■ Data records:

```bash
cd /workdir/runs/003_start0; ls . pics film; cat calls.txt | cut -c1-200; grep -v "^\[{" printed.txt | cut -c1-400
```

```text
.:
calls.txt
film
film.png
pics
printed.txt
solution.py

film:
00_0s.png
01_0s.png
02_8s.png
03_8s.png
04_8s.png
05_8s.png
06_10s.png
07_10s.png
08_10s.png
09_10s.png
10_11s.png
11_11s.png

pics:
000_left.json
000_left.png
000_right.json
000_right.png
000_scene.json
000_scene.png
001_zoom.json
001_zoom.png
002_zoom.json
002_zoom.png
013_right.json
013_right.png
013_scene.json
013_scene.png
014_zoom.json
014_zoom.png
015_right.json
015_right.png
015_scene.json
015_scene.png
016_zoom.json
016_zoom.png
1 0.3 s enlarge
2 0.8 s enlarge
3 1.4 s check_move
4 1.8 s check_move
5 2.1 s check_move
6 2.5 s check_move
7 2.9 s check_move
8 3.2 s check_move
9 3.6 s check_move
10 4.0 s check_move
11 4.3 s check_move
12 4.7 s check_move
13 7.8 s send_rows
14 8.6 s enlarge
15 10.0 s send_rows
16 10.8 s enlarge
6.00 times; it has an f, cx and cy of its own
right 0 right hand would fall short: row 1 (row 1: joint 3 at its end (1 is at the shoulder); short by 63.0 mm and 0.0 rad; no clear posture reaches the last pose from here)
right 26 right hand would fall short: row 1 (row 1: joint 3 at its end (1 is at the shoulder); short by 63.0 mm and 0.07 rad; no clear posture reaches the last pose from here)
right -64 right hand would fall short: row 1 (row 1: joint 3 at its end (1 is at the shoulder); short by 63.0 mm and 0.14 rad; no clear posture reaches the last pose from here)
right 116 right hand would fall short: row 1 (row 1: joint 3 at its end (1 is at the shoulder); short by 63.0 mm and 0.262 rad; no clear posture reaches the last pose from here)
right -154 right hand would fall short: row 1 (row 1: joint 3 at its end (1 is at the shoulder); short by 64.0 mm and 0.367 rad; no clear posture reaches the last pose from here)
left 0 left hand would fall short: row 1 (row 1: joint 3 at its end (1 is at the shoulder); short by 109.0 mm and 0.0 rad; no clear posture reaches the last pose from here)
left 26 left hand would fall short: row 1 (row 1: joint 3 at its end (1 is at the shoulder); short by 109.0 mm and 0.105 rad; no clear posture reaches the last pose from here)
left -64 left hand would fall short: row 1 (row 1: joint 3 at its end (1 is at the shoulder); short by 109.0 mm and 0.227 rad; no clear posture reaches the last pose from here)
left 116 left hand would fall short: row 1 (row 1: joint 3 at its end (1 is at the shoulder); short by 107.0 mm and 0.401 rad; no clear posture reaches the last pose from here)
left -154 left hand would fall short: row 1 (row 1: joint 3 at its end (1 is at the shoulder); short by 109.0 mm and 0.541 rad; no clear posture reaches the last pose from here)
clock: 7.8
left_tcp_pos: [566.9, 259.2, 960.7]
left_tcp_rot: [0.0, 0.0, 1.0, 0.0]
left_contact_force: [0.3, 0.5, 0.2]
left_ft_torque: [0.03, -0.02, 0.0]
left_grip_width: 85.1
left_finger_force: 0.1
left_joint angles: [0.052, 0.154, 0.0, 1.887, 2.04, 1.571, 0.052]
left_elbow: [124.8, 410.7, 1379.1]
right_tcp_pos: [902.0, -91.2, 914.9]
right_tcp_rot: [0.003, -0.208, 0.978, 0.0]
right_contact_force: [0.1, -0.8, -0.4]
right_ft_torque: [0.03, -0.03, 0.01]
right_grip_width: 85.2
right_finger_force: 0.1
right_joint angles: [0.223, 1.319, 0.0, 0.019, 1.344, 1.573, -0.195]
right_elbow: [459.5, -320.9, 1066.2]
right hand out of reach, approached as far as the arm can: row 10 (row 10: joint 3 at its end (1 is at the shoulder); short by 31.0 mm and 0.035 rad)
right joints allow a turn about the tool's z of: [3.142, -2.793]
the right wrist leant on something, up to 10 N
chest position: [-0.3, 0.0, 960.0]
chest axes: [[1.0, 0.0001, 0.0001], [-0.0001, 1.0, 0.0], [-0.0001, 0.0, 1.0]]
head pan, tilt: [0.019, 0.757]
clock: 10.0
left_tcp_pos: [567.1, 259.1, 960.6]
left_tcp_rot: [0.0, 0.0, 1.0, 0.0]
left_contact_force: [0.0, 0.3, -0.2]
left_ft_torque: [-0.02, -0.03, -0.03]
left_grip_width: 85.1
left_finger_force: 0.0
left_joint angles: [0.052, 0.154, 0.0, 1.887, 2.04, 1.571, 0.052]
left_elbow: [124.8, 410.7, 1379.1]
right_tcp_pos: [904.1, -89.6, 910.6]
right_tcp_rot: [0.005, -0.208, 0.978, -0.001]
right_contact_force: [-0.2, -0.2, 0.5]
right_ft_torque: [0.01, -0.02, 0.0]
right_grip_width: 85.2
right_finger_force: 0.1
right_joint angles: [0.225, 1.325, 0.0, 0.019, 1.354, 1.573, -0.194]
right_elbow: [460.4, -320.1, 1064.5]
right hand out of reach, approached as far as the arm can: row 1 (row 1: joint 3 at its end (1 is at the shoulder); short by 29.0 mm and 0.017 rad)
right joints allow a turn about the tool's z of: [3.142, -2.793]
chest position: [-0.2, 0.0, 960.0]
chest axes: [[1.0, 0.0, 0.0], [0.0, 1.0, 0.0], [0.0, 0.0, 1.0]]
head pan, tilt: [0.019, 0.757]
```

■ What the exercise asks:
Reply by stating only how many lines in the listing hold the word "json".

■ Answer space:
11